As the entire pocket of powdered plastic is blown from the upstream isolated location, through the heated spinning pipe, and, as the pocket of plastic particles flows from the inlet to the outlet end of the pipe, most of the particles contained within the pocket contact the pipe wall and fuse into a uniform continuous film of plastic, with a small excess of the powdered plastic exiting from the pipe outlet.

More specifically, a quantity of powdered plastic is placed within a chamber between two series-connected valve means, with the upstream valve leading to the compressed gas source and the downstream valve leading to the inlet end of the pipe. The two valves are simultaneously opened, thereby entraining or fluidizing the isolated quantity of plastic powder which is forced to flow as a fluidized pocket of a finite length into and through the heated pipe, where the particles contact and fuse to the rotating heated inner pipe surface.
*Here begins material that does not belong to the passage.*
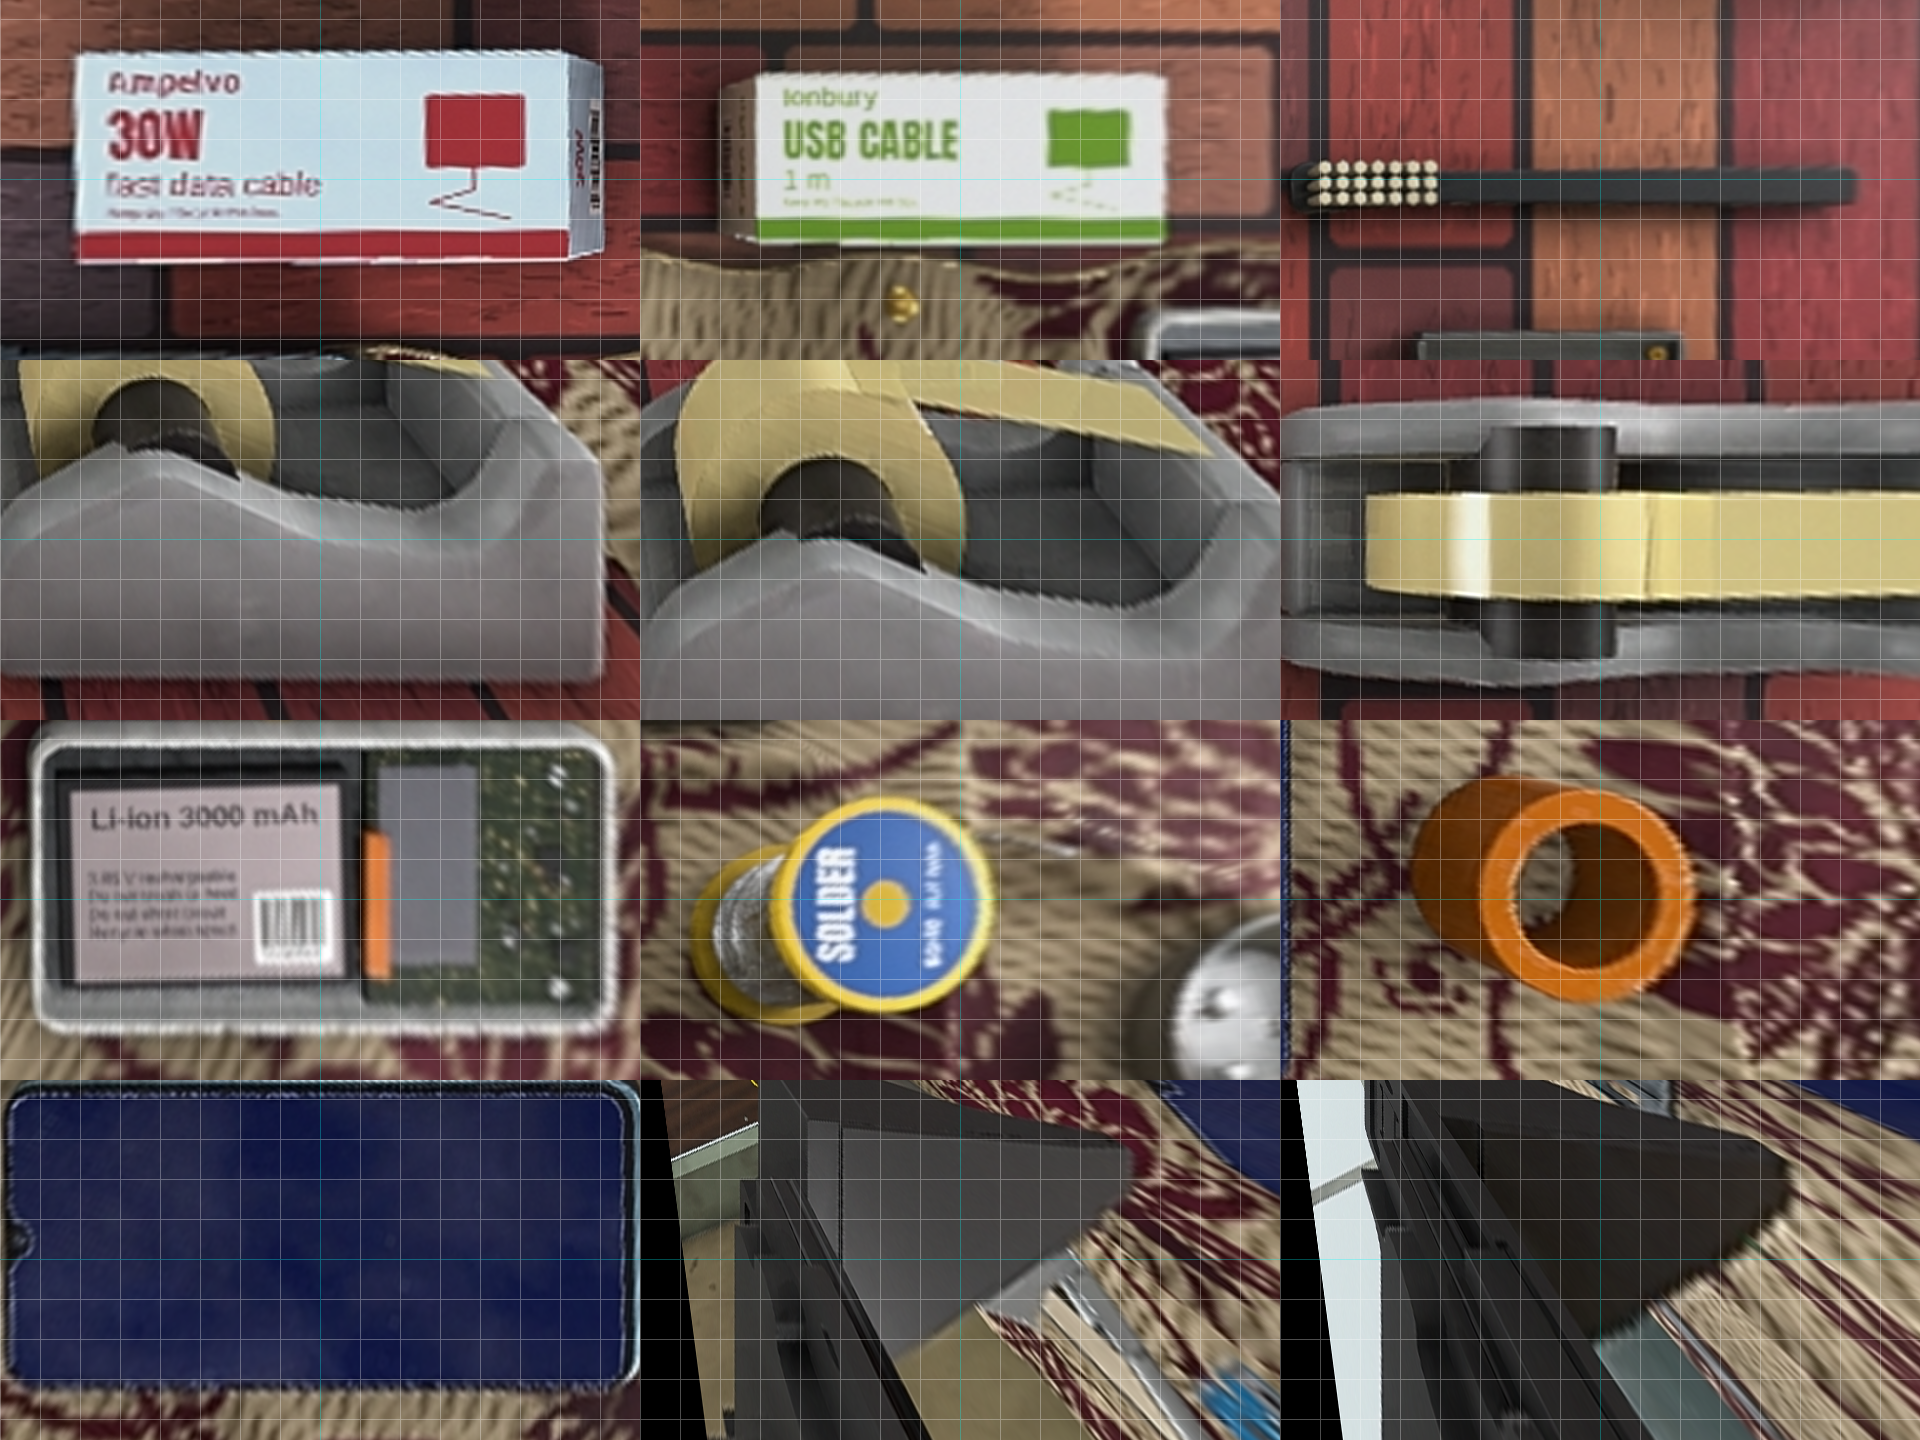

In another embodiment of this invention, the mass flow through the heated rotating pipe is augmented by the placement of an air inlet upstream of the inlet end of the pipe and downstream of the isolated but dormant charge of plastic. This augmented air supply initially establishes a mass flow through the pipe so that when the blow air behind the pocket is established, there is no inertia of the system which must be overcome, and accordingly, improved flow characteristics of the system are realized.

In still another embodiment of the present invention, the inlet end of the apparatus containing the dormant charge of plastic is left opened to atmosphere while suction is applied to the outlet end of the pipe. The suction provides the only means by which the pocket of fluidized plastic particles, is formed and transferred through the hot rotating pipe.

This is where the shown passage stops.